The C: drive has Windows Vista running ... so it will be a dual boot system.

I have a Ubuntu installation CD which has previously worked for dual boot with Windows Vista, and Ubuntu being installed on a 2nd external hard drive (that disk broke - hence the new disk. - this original external Hard disk had been a boot disk from another PC )

But this install of Ubuntu seems to work, but just wont boot afterwards.

I have partitioned the new drive with Windows Disk Management; setting up the primary partition as active.
But I cannot find a way to make this partition a boot partition ... and I think this must be the cause of the failure to boot.
Does anyone know how to do this? ( I tried bcdboot , but couldnt find the bcdboot program.)
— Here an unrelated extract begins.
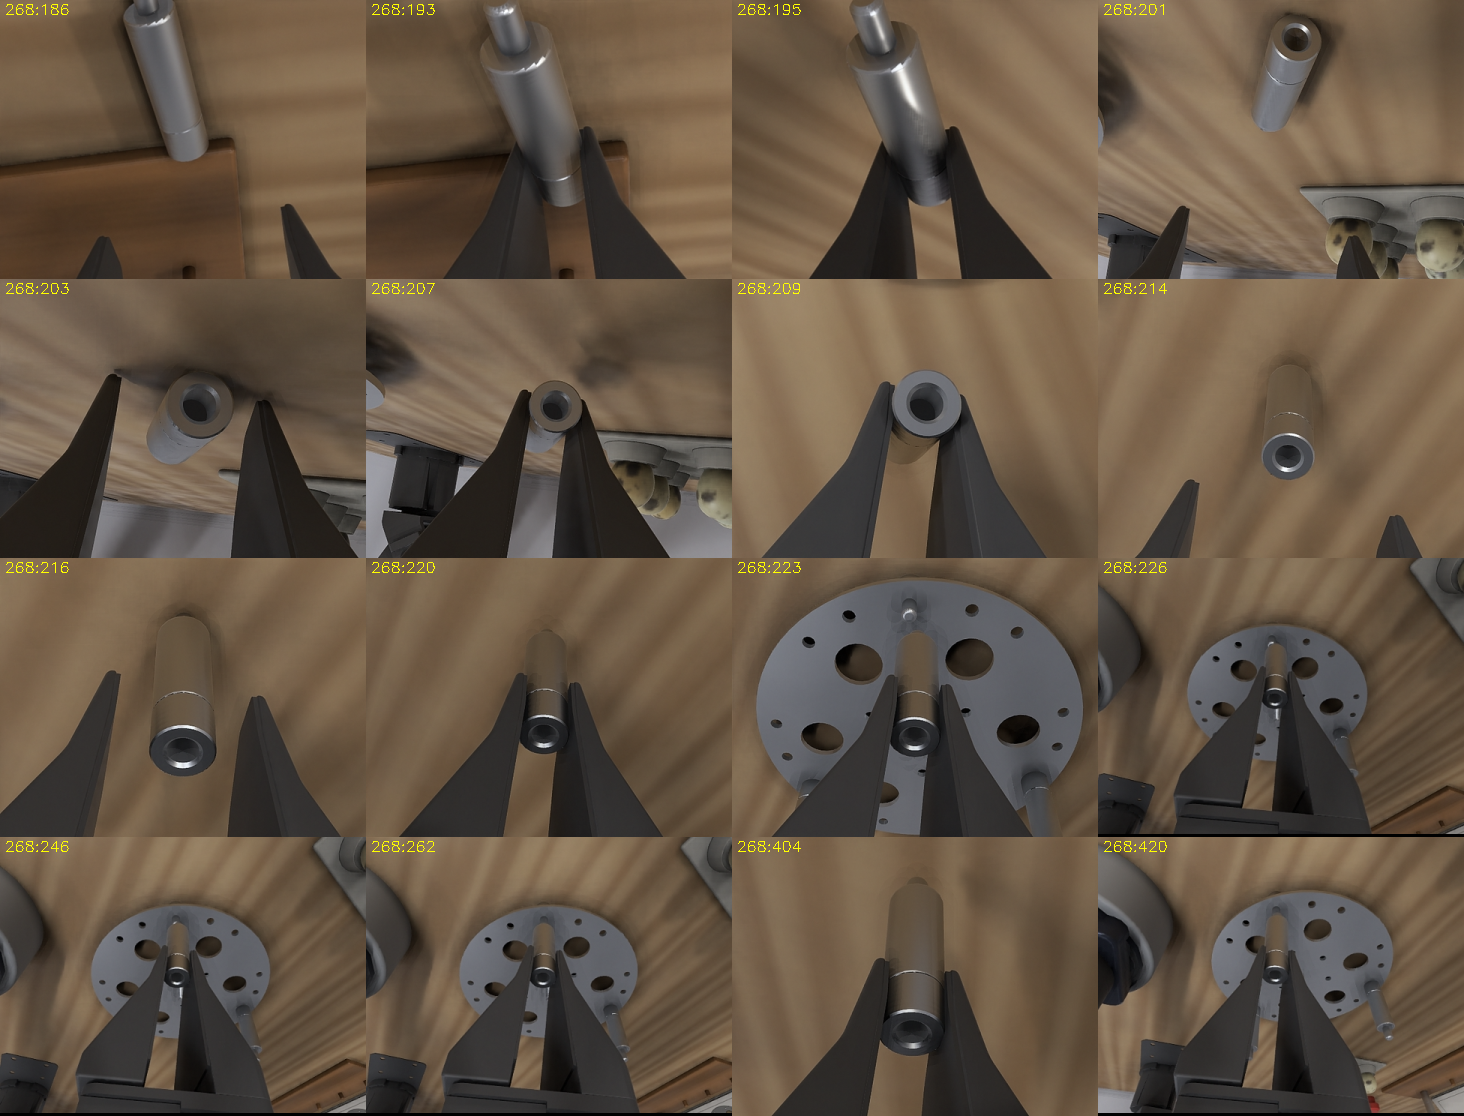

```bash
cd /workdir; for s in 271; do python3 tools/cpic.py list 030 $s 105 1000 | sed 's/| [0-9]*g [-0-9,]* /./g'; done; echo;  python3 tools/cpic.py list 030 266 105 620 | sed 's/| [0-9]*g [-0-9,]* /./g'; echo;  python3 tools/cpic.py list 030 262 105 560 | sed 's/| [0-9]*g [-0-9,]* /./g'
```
Also, when installing Ubuntu ... the Ubuntu installer just does not see the Windows NTFS partitions ... Ubuntu claims to see only 125GB of space, whereas it is a 1TB disk and Windows disk manager sees 934GB of space ... peculiar ..

Any advice appreciated

Jefe
NB ...

oldfred
February 9th, 2013, 07:38 AM
You cannot create partitions with Windows for Ubuntu to install into. You may want part of the new drive to be NTFS for shared data. But Ubuntu will only install to Linux formatted partitions and Windows does not create those.

For the Total space you want for Ubuntu:
Ubuntu's standard install is just / (root) & swap, but it is better to add another partition for /home if allocating over 30GB.:
If gpt(not MBR) partitioning include these two first - all partitions with gpt are primary
- 250 MB efi FAT32 (for UEFI boot or future use for UEFI)
- 1 MB bios_grub no format (for BIOS boot)
Ubuntu partitions - smaller root only where hard drive space is limited.
If total space less than about 30GB just use / not separate /home or standard install.
1. 10-25 GB Mountpoint / primary or logical beginning ext4(or ext3)
2. all but 2 GB Mountpoint /home logical beginning ext4(or ext3)
3. 2 GB Mountpoint swap logical

Depending on how much memory you have you may not absolutely need swap but having some is still recommended. I do not hibernate (boots fast enough for me) but if hibernating then you need swap equal to RAM in GiB not GB. And if dual booting with windows a shared NTFS partition is also recommended. But you usually cannot create that as part of the install, just leave some space. Or partition in advance (recommended).
One advantage of partitioning in advance is that the installer will use the swap space to speed up the install. Thanks Herman for the tip.

You do have to use Something else or manual install so you have the option on where to install grub. And you want grub2's boot loader in the MBR of the new drive. Otherwise it will default to sda.

Install to external drive. Also any second drive.
Installer version has not changed much so still a good guide except I do not recommend the separate /boot for most systems. Older systems may need it. And some with very large / (root) partitions. BIOS/MBR not for UEFI
http://www.linuxbsdos.com/2012/07/23/dual-boot-ubuntu-12-04-and-windows-7-on-a-computer-with-2-hard-drives/
Installing Ubuntu in Hard Disk Two (or more) internal or external Lots of detail - now alternative (text based) installer
Different versions have slight difference in install screens but process is the same.
http://members.iinet.net.au/~herman546/p24.html
p24/041.png Shows combo box to select where to install the grub2 boot loader.
Where Do You Want To Install GNU/GRUB boot loader?